I discovered a terraformable water moon.

On my trip to get the required 5k light years for engineering, I found a terraformable water world orbiting a non-terraformable high metal content world that's about 2k light years from the bubble. I've heard of water worlds orbiting gas giants, but a water world orbiting a hmc? not only that but the moon terraformable but not the planet it orbits? how rare is that?

It's in system Prua Dryoae AY-F d12-8 if anyone wants to have a look themselves

(also got a discovery on a proto-langrange cloud over 4k light years, not bad for a noob eh?)
 
nice! is the hmc landable? maybe it will have a good WW-rise?
I'm not sure, though I'm leaning towards no, it has a gravity of 6.4g, a surface pressure of 15.5k atmospheres and a surface temperature of 1665K. I don't think an srv can handle that much :p
 
You can even find Earth-like worlds as moons orbiting a large non-terraformable HMC. I've found several of them. Here's one I prepared earlier. ;)
4vlUCeq.jpg


So while a WWTFC moon orbiting a non-terraformable HMC might be "rare", there would still be plenty of them found in the galaxy so far. Earth-like worlds (and, by extension, terraformable water worlds) are actually more common around large HMCs than around gas giants. I have found 194 ELWs; seven of those have been moons. Five of those Earth-like moons were orbiting non-terraformable HMCs, the other two were orbiting terraformble HMCs. None were orbiting gas giants.

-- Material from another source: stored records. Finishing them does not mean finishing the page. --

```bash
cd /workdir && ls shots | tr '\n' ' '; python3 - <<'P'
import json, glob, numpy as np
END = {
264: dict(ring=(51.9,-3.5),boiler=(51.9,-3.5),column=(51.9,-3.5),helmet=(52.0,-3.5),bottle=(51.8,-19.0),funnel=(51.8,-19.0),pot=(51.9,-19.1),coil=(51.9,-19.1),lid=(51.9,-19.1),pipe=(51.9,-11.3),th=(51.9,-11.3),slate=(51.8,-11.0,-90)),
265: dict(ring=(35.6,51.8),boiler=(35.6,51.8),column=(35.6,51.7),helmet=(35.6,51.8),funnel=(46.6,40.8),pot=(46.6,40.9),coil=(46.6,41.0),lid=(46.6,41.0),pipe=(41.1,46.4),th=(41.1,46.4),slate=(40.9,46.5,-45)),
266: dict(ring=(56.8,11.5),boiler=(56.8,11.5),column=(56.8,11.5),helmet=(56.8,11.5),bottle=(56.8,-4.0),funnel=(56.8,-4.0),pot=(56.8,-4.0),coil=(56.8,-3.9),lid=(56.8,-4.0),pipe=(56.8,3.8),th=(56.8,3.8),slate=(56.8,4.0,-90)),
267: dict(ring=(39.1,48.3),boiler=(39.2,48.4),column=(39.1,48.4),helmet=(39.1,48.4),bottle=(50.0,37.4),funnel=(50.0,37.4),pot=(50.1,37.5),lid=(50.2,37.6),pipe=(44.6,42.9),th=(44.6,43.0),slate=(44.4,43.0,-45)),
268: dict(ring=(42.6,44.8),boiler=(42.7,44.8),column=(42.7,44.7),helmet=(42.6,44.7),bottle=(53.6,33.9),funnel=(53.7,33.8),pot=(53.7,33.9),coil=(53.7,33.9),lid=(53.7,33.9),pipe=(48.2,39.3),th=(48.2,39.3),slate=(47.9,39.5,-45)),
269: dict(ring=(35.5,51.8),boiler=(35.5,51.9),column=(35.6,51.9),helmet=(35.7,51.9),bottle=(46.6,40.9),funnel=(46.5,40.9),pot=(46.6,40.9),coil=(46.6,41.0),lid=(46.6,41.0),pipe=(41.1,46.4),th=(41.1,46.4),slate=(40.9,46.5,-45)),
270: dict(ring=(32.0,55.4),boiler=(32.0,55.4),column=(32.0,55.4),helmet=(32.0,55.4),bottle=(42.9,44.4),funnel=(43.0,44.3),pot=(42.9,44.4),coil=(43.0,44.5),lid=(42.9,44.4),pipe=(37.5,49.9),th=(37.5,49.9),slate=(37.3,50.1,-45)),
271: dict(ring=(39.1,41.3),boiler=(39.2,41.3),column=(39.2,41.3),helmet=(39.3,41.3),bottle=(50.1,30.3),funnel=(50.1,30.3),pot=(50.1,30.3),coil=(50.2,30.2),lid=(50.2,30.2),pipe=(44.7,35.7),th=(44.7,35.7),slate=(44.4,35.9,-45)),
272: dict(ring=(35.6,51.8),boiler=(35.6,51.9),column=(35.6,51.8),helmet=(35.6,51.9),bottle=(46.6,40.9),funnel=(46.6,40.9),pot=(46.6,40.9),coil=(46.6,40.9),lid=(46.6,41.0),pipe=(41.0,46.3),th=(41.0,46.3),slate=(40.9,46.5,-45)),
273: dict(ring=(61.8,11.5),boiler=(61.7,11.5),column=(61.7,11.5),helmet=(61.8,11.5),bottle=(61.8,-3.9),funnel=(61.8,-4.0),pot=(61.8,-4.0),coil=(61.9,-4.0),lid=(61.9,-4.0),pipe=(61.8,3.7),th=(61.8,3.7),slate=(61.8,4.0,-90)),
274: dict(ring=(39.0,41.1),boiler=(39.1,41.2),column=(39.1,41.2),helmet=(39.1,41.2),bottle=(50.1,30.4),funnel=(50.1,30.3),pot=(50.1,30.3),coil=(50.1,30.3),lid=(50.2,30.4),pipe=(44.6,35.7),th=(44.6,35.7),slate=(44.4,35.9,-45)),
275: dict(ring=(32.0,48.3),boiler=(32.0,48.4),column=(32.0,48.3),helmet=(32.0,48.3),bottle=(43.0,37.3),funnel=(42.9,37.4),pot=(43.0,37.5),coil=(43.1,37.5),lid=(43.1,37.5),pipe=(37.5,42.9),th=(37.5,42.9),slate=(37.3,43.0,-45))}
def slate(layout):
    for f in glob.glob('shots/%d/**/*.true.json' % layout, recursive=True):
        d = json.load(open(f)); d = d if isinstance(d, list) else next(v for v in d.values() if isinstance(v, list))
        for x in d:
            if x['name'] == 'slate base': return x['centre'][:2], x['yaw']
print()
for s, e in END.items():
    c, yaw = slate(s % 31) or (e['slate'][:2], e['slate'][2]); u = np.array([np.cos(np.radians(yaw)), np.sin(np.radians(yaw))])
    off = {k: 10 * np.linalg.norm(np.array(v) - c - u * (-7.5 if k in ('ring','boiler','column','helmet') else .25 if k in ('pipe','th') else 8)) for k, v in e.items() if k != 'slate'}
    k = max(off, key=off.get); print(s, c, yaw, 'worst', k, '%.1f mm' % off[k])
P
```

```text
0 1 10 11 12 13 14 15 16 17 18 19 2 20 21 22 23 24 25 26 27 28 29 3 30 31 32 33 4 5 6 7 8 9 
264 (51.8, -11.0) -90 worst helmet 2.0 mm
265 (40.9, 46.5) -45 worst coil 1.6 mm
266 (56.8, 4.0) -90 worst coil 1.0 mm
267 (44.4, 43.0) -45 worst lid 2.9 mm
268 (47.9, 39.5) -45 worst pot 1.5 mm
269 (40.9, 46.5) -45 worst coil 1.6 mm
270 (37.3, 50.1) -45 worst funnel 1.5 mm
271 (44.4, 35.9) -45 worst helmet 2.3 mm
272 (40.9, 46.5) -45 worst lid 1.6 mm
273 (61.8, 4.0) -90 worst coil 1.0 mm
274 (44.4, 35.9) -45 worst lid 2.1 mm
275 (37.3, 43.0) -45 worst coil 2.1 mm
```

There is an explanation for this: terraformability (and Earth-like-ness) requires a moon to be above a certain size (it needs at least 0.4 Earth-gravities). And the Stellar Forge algorithms are biased against making large moons of gas giants. It still happens sometimes, but you're much more likely to find an Earth-sized moon orbiting a HMC than a gas giant.
 
You can even find Earth-like worlds as moons orbiting a large non-terraformable HMC. I've found several of them. Here's one I prepared earlier. ;)

So while a WWTFC moon orbiting a non-terraformable HMC might be "rare", there would still be plenty of them found in the galaxy so far. Earth-like worlds (and, by extension, terraformable water worlds) are actually more common around large HMCs than around gas giants. I have found 194 ELWs; seven of those have been moons. Five of those Earth-like moons were orbiting non-terraformable HMCs, the other two were orbiting terraformble HMCs. None were orbiting gas giants.

There is an explanation for this: terraformability (and Earth-like-ness) requires a moon to be above a certain size (it needs at least 0.4 Earth-gravities). And the Stellar Forge algorithms are biased against making large moons of gas giants. It still happens sometimes, but you're much more likely to find an Earth-sized moon orbiting a HMC than a gas giant.
nice finds, thank you for the info.
at least 0.4 as in not 0.1 correct? and is it 0.4g or 0.4 earth masses?
 
nice finds, thank you for the info.
at least 0.4 as in not 0.1 correct? and is it 0.4g or 0.4 earth masses?

The actual mass of the moon is irrelevant for terraformability calculations; it's the surface gravity that's important. And it needs to be above 0.4 (but below 2.0).